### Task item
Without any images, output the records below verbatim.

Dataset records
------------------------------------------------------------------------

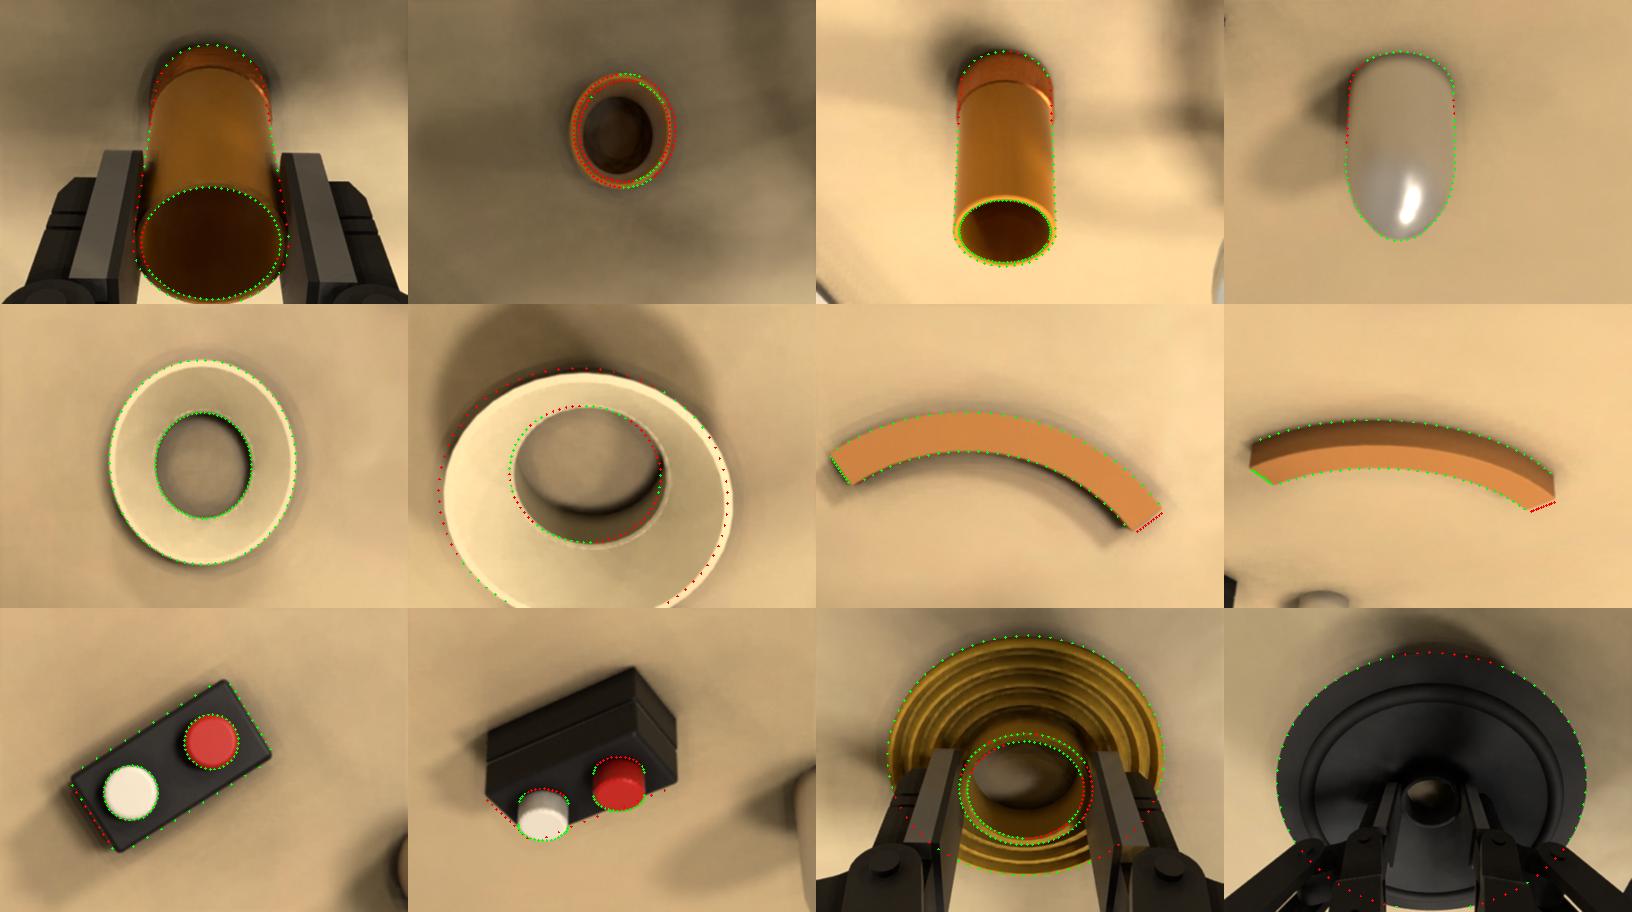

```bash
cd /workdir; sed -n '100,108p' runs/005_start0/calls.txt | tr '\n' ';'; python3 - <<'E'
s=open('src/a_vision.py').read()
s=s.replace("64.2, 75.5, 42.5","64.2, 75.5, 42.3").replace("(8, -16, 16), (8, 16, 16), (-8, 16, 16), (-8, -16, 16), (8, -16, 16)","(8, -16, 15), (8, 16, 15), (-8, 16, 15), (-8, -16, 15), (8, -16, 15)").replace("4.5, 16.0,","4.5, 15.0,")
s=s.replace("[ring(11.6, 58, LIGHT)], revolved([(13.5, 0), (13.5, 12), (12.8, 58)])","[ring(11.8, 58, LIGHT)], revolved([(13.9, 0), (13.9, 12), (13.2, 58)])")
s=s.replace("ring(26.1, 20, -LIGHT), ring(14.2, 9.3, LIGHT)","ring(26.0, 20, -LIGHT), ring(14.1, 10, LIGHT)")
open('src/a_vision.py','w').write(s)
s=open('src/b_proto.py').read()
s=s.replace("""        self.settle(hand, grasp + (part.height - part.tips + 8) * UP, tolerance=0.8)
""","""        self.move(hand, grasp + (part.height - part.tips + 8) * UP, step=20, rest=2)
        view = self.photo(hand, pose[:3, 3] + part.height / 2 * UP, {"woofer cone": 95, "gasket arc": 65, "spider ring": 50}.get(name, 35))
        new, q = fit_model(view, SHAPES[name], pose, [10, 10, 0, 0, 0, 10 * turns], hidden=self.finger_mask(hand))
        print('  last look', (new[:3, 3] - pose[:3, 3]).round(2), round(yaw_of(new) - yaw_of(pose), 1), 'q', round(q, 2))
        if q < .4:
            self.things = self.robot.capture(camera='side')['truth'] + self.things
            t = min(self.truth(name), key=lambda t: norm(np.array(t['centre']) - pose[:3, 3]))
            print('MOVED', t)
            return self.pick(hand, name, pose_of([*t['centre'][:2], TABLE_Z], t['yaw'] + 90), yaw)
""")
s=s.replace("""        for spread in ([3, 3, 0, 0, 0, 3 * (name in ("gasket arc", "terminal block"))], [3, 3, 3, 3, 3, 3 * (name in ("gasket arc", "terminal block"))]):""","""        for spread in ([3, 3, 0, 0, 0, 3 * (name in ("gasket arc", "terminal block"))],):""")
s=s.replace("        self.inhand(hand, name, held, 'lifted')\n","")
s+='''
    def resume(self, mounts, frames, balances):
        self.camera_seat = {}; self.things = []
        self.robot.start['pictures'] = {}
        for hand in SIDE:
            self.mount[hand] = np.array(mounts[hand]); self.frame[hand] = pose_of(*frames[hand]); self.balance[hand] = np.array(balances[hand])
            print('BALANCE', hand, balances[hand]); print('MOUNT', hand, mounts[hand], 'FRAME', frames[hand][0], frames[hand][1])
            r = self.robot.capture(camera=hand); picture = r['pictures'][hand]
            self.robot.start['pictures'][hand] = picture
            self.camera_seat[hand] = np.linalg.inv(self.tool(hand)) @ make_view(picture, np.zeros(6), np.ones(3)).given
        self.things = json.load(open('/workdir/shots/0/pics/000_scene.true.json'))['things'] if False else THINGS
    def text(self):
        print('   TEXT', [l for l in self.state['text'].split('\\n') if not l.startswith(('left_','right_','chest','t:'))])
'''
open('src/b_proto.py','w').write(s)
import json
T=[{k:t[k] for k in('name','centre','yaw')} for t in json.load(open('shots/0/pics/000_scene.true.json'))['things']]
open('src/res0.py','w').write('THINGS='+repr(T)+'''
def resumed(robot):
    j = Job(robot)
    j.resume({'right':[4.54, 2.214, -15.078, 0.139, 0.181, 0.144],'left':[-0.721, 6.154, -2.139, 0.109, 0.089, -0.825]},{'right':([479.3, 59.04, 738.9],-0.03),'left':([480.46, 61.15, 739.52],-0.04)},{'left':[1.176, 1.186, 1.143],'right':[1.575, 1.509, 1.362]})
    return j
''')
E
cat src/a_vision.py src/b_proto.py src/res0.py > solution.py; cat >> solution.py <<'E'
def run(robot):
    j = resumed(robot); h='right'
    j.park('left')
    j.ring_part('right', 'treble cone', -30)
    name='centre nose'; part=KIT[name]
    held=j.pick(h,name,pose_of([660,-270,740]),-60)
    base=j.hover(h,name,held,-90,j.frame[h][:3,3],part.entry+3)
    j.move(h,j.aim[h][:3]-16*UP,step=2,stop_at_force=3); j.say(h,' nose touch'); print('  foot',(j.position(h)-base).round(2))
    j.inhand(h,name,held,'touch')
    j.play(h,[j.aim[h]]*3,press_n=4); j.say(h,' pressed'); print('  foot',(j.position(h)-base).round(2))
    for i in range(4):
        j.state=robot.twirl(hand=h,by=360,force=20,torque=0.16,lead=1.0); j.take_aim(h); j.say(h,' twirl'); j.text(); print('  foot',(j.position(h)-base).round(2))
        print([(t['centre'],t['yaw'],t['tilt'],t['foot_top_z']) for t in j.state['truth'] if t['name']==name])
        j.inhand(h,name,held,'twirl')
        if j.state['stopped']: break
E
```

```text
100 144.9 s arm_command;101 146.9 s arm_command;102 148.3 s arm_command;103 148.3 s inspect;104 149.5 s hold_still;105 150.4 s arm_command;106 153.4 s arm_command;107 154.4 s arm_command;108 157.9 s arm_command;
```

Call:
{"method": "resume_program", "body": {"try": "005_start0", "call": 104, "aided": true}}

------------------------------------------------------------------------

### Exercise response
```bash
cd /workdir; sed -n '100,108p' runs/005_start0/calls.txt | tr '\n' ';'; python3 - <<'E'
s=open('src/a_vision.py').read()
s=s.replace("64.2, 75.5, 42.5","64.2, 75.5, 42.3").replace("(8, -16, 16), (8, 16, 16), (-8, 16, 16), (-8, -16, 16), (8, -16, 16)","(8, -16, 15), (8, 16, 15), (-8, 16, 15), (-8, -16, 15), (8, -16, 15)").replace("4.5, 16.0,","4.5, 15.0,")
s=s.replace("[ring(11.6, 58, LIGHT)], revolved([(13.5, 0), (13.5, 12), (12.8, 58)])","[ring(11.8, 58, LIGHT)], revolved([(13.9, 0), (13.9, 12), (13.2, 58)])")
s=s.replace("ring(26.1, 20, -LIGHT), ring(14.2, 9.3, LIGHT)","ring(26.0, 20, -LIGHT), ring(14.1, 10, LIGHT)")
open('src/a_vision.py','w').write(s)
s=open('src/b_proto.py').read()
s=s.replace("""        self.settle(hand, grasp + (part.height - part.tips + 8) * UP, tolerance=0.8)
""","""        self.move(hand, grasp + (part.height - part.tips + 8) * UP, step=20, rest=2)
        view = self.photo(hand, pose[:3, 3] + part.height / 2 * UP, {"woofer cone": 95, "gasket arc": 65, "spider ring": 50}.get(name, 35))
        new, q = fit_model(view, SHAPES[name], pose, [10, 10, 0, 0, 0, 10 * turns], hidden=self.finger_mask(hand))
        print('  last look', (new[:3, 3] - pose[:3, 3]).round(2), round(yaw_of(new) - yaw_of(pose), 1), 'q', round(q, 2))
        if q < .4:
            self.things = self.robot.capture(camera='side')['truth'] + self.things
            t = min(self.truth(name), key=lambda t: norm(np.array(t['centre']) - pose[:3, 3]))
            print('MOVED', t)
            return self.pick(hand, name, pose_of([*t['centre'][:2], TABLE_Z], t['yaw'] + 90), yaw)
""")
s=s.replace("""        for spread in ([3, 3, 0, 0, 0, 3 * (name in ("gasket arc", "terminal block"))], [3, 3, 3, 3, 3, 3 * (name in ("gasket arc", "terminal block"))]):""","""        for spread in ([3, 3, 0, 0, 0, 3 * (name in ("gasket arc", "terminal block"))],):""")
s=s.replace("        self.inhand(hand, name, held, 'lifted')\n","")
s+='''
    def resume(self, mounts, frames, balances):
        self.camera_seat = {}; self.things = []
        self.robot.start['pictures'] = {}
        for hand in SIDE:
            self.mount[hand] = np.array(mounts[hand]); self.frame[hand] = pose_of(*frames[hand]); self.balance[hand] = np.array(balances[hand])
            print('BALANCE', hand, balances[hand]); print('MOUNT', hand, mounts[hand], 'FRAME', frames[hand][0], frames[hand][1])
            r = self.robot.capture(camera=hand); picture = r['pictures'][hand]
            self.robot.start['pictures'][hand] = picture
            self.camera_seat[hand] = np.linalg.inv(self.tool(hand)) @ make_view(picture, np.zeros(6), np.ones(3)).given
        self.things = json.load(open('/workdir/shots/0/pics/000_scene.true.json'))['things'] if False else THINGS
    def text(self):
        print('   TEXT', [l for l in self.state['text'].split('\\n') if not l.startswith(('left_','right_','chest','t:'))])
'''
open('src/b_proto.py','w').write(s)
import json
T=[{k:t[k] for k in('name','centre','yaw')} for t in json.load(open('shots/0/pics/000_scene.true.json'))['things']]
open('src/res0.py','w').write('THINGS='+repr(T)+'''
def resumed(robot):
    j = Job(robot)
    j.resume({'right':[4.54, 2.214, -15.078, 0.139, 0.181, 0.144],'left':[-0.721, 6.154, -2.139, 0.109, 0.089, -0.825]},{'right':([479.3, 59.04, 738.9],-0.03),'left':([480.46, 61.15, 739.52],-0.04)},{'left':[1.176, 1.186, 1.143],'right':[1.575, 1.509, 1.362]})
    return j
''')
E
cat src/a_vision.py src/b_proto.py src/res0.py > solution.py; cat >> solution.py <<'E'
def run(robot):
    j = resumed(robot); h='right'
    j.park('left')
    j.ring_part('right', 'treble cone', -30)
    name='centre nose'; part=KIT[name]
    held=j.pick(h,name,pose_of([660,-270,740]),-60)
    base=j.hover(h,name,held,-90,j.frame[h][:3,3],part.entry+3)
    j.move(h,j.aim[h][:3]-16*UP,step=2,stop_at_force=3); j.say(h,' nose touch'); print('  foot',(j.position(h)-base).round(2))
    j.inhand(h,name,held,'touch')
    j.play(h,[j.aim[h]]*3,press_n=4); j.say(h,' pressed'); print('  foot',(j.position(h)-base).round(2))
    for i in range(4):
        j.state=robot.twirl(hand=h,by=360,force=20,torque=0.16,lead=1.0); j.take_aim(h); j.say(h,' twirl'); j.text(); print('  foot',(j.position(h)-base).round(2))
        print([(t['centre'],t['yaw'],t['tilt'],t['foot_top_z']) for t in j.state['truth'] if t['name']==name])
        j.inhand(h,name,held,'twirl')
        if j.state['stopped']: break
E
```

```text
100 144.9 s arm_command;101 146.9 s arm_command;102 148.3 s arm_command;103 148.3 s inspect;104 149.5 s hold_still;105 150.4 s arm_command;106 153.4 s arm_command;107 154.4 s arm_command;108 157.9 s arm_command;
```

Call:
{"method": "resume_program", "body": {"try": "005_start0", "call": 104, "aided": true}}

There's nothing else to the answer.